As a DSA approved instructor, over the years I've seen many learner drivers who have taken the required driving lessons, are at the required standard needed to pass, but yet I have to continually boost their confidence telling them that they are ready to take on the DSA driving examiner for the 40 minute car test.
Here is a checklist that should help you to be confident in the knowledge that you are ready to pass the driving test.
Have you taken the prerequisite number of driving lessons with an approved instructor who offers quality tuition covering the complete DSA syllabus as detailed in the driver's record and not just the first person you found offering the cheapest driving lessons in your area.
There are two things that needs to be covered by anyone teaching you to drive a car before you should consider yourself confident enough to book and take the driving test.
You need to learn the driving skills as expected by the driving examiner, so for example your instructor or supervising driver will show you how to carry out the parallel parking exercise to the test standard.

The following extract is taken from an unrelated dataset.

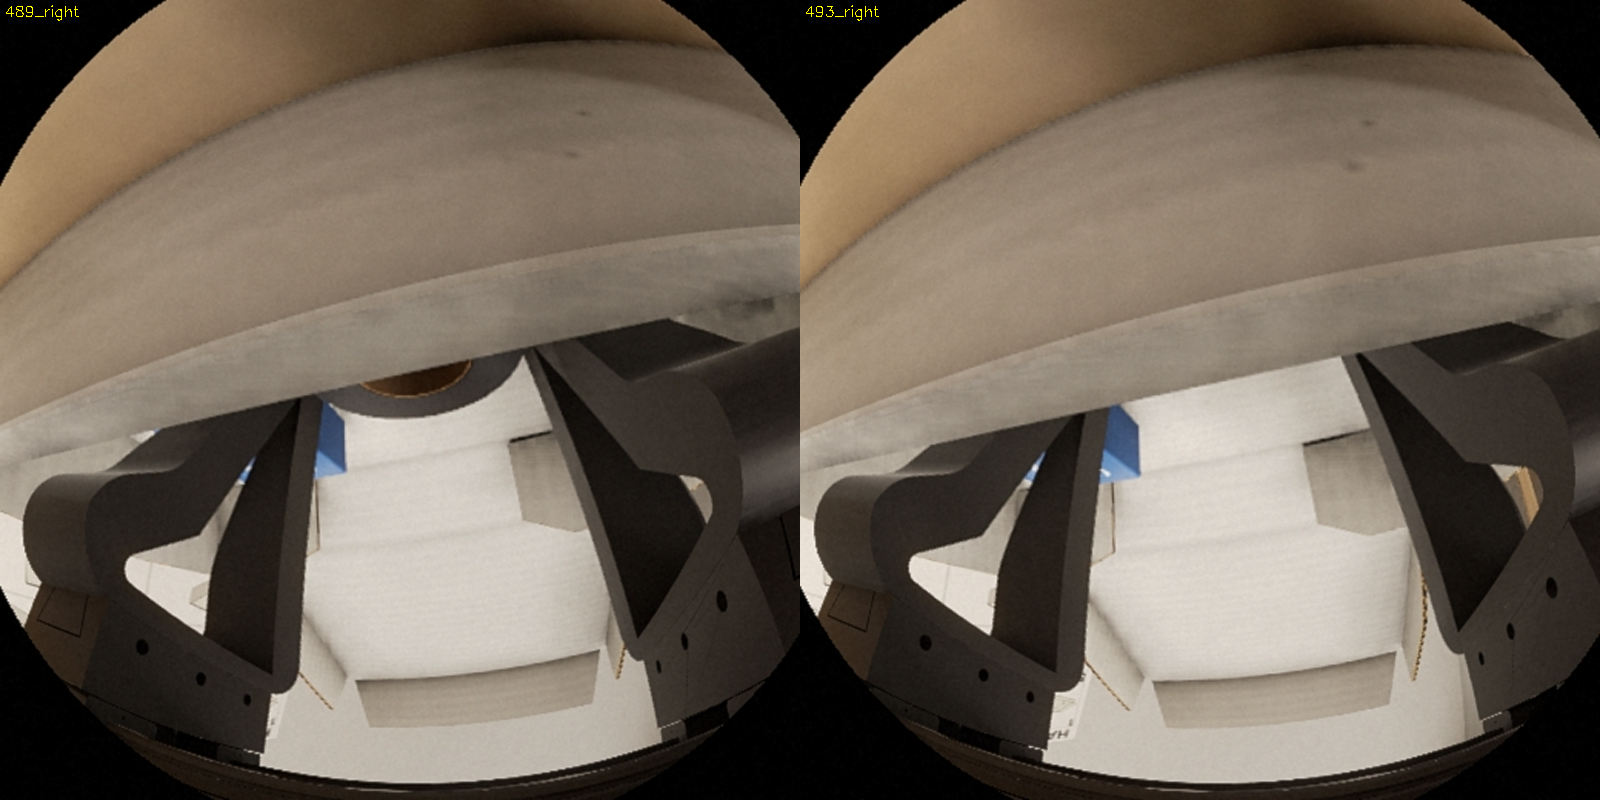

You also need to have enough experience of carrying out this exercise in various road conditions and situations. It is no use knowing how to do the reverse parking manuover, but can't deal safely with cars or pedestrians that turn up during the maneuver while on the test either because you've never been in such a situation before, or you've not be told the DSA standard of dealing with such situations. Experience is very important, so get enough practise doing all the driving skills as many times as possible to boost your confidence.
Believe in your instructor
If you've been preparing for the driving test with an instructor, and they advice you that you've reached the standard of the practical car assessment, then you must trust their judgment, knowledge and experience. If you don't trust your driving instructor, then why are you still paying them to give you a service that you think is second class? Usually ADI's will be telling candidates that they aren't quite ready for a test, so there is no excuse for not trusting on this one, even if you feel you aren't, then at least give it a go. Being nervous about it is common, but if you concentrate on the task at hand, then you should be okay.
Driving Knowledge Builds Confidence
Another way of building confidence is if you know the rules and regulations that govern the roads that you drive on. I've lost count of the number of times a learner driver approaches a roundabout in the UK and slows down because a car seems to be driving fast towards the junction from the left. If you know that you have the right of way, then you would approach with confidence knowing that the car will have to stop for you, or have to explain why it ran into you at the roundabout.
If you've passed the driving theory test, then the DSA driving examiner expects you to use the information while out on the road, so slowing down for cars on side roads that have give way signs, not obeying road markings or sign all affect your confidence.
I advice any driving test candidate to read the highway code in between lessons, to remind them of the information they gained from passing the theory test which could be almost 2 years ago.
It is up to you be confident about your driving test, as getting that pass certificate depends on your ability to demonstrate to the DSA driving examiner, that you deserve that full British licence.